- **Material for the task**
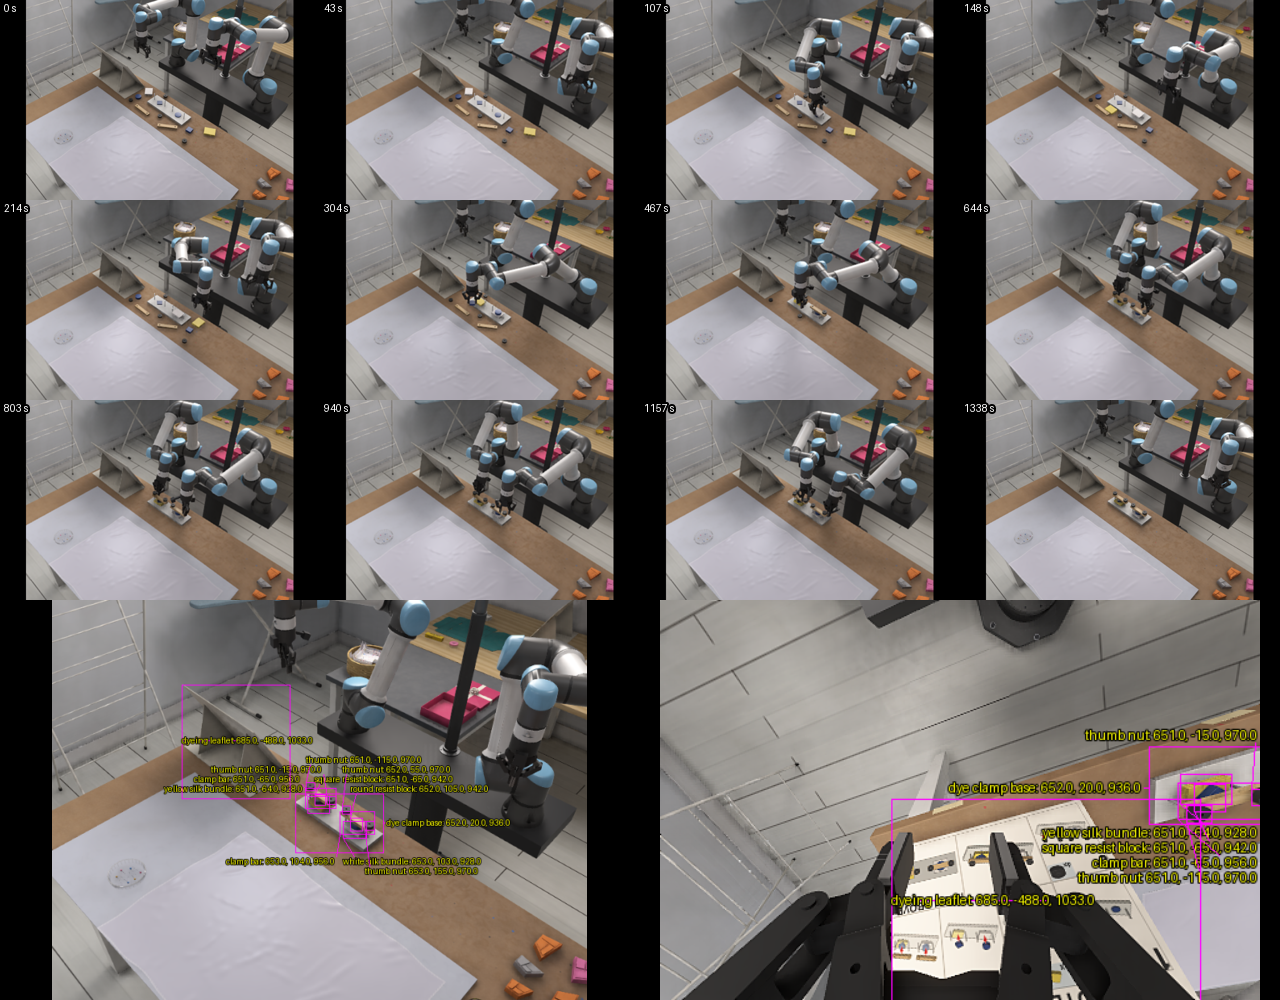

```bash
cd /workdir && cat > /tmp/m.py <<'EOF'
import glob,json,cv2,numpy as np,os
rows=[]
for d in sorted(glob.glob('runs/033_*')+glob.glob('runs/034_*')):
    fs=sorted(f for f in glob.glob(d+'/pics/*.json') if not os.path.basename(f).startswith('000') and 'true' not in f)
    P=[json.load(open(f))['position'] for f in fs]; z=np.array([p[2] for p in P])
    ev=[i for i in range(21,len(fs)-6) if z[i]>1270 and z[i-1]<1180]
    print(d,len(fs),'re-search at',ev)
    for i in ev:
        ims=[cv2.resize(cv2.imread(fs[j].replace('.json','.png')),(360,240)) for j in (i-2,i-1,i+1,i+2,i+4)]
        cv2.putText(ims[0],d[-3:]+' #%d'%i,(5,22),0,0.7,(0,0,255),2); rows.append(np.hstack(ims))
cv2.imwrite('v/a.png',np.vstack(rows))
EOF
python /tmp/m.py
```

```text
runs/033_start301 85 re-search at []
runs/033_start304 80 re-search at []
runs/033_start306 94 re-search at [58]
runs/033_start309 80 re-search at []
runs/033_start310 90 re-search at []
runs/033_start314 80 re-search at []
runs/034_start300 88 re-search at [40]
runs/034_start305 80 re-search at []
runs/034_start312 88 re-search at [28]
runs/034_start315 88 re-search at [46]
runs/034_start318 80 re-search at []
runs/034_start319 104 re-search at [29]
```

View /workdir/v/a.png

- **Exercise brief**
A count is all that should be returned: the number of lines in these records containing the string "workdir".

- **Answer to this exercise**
2